Он, конечно, не хотел меня обидеть, однако вопрос раздражает. По следующим причинам:

1. Он показывает, что две недели назад, когда я рассказывала о дилемме с мендельсоновской картиной, Майкл меня не слушал.

2. Он имеет подтекст. Майкл, сознательно или нет, принизил значение моей работы в комитете. Невысказанный эпитет здесь “дебильный”, а именно: “Что это вообще за дебильный комитет?”

Хоть Майкл и говорит, будто гордится моей карьерой, я иногда думаю, что свою работу он ставит безусловно выше. А у меня так – что-то вроде хобби. Когда мы только поженились, это было для нас довольно болезненной темой. Пока мой муж учился в юридическом колледже, я днем работала в школе для детей с дислексией, а по вечерам четыре дня в неделю преподавала английский как иностранный, но тем не менее именно мне приходилось отпрашиваться и ждать электрика.

– Ничего, – говорю я. – Оставлю детей на продленке.

– Хорошо, киса. Позже созвонимся. (Пауза.) Эй! Кстати. Я вот что подумал. Может, уложим сегодня детей пораньше? Как тебе такая мысль?

Теоретически – весьма и весьма, но практически – почти неосуществимо, принимая во внимание суточные биоритмы Люси, неизменно препятствующие нашей сексуальной близости. После десяти вечера и никак не раньше нашу старшую дочь начинают интересовать такие экзистенциальные вопросы, как: для чего я родилась? что бывает после смерти? когда можно проколоть уши и сколько еще до этого осталось? Исключительно после десяти вечера у Люси внезапно появляются силы на то, чтобы разложить по местам бесчисленные кукольные причиндалы, заняться планированием следующего дня рождения или подсчетом своих родинок – причем все это требует моего непременного внимания, которое я, надо сказать, щедро ей уделяю.
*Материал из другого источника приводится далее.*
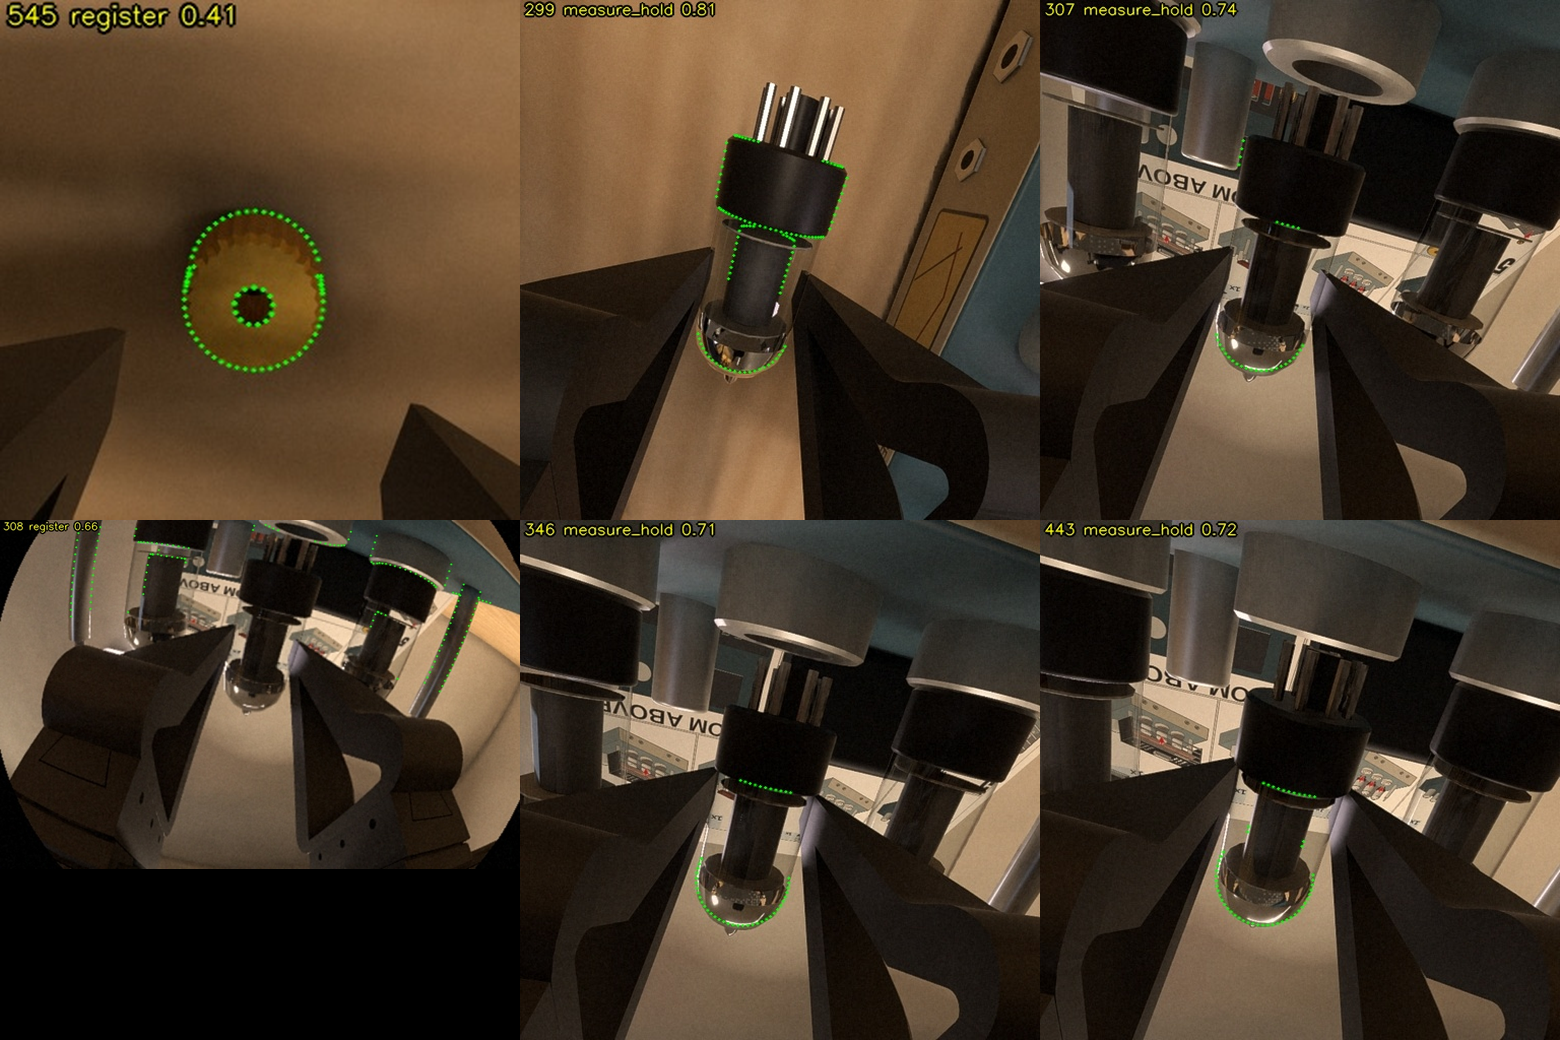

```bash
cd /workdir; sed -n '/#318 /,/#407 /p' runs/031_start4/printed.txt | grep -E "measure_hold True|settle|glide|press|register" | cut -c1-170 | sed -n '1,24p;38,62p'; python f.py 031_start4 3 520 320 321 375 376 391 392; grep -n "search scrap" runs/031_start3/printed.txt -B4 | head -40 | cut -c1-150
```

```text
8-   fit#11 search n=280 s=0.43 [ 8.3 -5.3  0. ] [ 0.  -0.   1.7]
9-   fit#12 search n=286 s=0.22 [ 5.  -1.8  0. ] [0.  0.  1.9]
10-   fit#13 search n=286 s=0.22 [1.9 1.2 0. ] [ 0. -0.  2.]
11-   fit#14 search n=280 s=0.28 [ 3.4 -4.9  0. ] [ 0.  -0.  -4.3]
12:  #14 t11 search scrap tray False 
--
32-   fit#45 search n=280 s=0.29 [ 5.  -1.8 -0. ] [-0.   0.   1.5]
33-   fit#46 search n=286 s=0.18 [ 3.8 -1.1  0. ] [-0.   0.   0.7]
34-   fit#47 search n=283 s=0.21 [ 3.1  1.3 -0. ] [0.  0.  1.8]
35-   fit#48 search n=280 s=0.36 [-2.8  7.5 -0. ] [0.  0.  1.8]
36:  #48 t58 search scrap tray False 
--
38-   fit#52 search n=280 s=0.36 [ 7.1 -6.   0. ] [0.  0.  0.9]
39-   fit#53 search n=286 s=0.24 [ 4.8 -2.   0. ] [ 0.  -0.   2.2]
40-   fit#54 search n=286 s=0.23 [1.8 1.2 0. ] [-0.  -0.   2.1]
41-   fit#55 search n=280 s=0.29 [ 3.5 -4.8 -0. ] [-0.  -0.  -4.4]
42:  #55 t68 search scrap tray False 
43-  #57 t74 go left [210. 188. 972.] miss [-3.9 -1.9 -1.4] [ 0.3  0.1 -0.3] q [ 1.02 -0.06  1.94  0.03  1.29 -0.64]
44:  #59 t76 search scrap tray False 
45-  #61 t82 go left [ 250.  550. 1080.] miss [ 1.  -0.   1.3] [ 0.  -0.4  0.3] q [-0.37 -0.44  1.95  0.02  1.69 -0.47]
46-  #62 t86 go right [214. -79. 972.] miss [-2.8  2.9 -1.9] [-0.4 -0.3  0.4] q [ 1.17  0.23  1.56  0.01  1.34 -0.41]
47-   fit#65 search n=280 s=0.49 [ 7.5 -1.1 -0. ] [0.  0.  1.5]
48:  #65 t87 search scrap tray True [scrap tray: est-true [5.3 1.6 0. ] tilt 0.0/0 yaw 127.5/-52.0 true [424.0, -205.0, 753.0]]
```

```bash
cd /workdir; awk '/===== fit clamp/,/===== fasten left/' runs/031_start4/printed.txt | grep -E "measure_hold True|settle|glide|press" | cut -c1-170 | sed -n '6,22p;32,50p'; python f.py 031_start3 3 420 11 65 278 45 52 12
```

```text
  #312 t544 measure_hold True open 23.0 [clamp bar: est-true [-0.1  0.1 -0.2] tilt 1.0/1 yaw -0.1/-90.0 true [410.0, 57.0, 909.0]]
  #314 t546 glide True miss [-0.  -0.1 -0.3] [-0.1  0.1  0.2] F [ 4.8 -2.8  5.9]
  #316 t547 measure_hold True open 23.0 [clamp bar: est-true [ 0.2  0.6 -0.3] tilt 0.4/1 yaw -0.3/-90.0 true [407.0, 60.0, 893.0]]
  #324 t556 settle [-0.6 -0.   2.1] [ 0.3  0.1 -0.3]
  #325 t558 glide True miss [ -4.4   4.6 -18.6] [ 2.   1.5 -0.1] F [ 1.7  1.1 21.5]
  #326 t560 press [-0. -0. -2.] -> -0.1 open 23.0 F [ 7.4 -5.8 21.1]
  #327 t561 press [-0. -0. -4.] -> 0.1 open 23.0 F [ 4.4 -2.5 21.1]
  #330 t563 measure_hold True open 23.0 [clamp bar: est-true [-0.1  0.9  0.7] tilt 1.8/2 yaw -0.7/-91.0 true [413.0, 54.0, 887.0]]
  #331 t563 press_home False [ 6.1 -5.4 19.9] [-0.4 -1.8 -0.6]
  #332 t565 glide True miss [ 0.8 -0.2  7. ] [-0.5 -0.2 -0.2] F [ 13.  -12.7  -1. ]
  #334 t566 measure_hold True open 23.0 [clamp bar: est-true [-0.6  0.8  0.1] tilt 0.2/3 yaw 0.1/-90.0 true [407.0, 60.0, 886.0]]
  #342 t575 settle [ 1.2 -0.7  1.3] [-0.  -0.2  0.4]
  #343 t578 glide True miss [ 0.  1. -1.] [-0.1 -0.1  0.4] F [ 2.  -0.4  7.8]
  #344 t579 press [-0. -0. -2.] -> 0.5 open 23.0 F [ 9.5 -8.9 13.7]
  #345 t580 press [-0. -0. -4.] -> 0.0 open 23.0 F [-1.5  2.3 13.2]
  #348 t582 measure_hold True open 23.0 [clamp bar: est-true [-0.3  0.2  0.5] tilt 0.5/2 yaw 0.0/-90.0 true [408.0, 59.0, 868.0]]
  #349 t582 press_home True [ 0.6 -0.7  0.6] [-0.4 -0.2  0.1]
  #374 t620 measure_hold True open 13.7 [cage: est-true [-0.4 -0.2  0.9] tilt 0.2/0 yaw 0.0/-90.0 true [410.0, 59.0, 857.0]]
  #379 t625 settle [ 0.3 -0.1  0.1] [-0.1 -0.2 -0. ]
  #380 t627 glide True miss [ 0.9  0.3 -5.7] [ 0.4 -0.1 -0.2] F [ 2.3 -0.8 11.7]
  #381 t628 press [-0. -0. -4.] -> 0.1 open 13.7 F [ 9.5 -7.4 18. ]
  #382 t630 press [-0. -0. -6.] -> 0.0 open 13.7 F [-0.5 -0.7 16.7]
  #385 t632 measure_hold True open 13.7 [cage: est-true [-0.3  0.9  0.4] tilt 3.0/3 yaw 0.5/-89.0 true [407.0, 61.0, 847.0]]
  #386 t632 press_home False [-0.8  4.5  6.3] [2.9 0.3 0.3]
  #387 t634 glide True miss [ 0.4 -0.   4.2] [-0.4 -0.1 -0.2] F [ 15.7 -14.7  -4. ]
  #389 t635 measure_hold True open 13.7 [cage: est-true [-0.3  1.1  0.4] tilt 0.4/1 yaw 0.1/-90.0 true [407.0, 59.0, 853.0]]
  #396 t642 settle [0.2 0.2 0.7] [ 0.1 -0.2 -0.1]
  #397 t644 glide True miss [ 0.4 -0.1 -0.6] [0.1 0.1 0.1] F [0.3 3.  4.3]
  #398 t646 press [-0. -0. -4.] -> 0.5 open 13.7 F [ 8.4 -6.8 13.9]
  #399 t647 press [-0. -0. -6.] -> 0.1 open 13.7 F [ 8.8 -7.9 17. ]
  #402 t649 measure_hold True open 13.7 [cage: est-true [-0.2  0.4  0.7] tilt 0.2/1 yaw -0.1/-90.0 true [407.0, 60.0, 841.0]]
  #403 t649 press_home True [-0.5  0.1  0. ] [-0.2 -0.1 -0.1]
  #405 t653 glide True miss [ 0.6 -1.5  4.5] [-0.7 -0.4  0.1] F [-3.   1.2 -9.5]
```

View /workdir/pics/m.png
Майкл между тем вздыхает, ждет и в конце концов засыпает.

Около четырех часов дня я поднимаюсь по лестнице к Уайтхед-холлу, пытаясь понять, что происходит: мой брак рушится или меня попросту косит ПМС? Я твержу себе: я замужем и счастлива. Замужем и счастлива. Замужем и счастлива. Замужем и счастлива. Замужем и счастлива. Мантра бьется у меня в голове, пока я шагаю по вощеному паркету коридора, где пахнет мастикой и старым деревом, открываю тяжелую дверь, вхожу в напоминающий пещеру конференц-зал и вижу Эвана Делани. Он сидит за столом и улыбается мне. ВСЕМОГУЩИЙ ВЕЧНЫЙ БОЖЕ! Я ЗАМУЖЕМ И СЧАСТЛИВА.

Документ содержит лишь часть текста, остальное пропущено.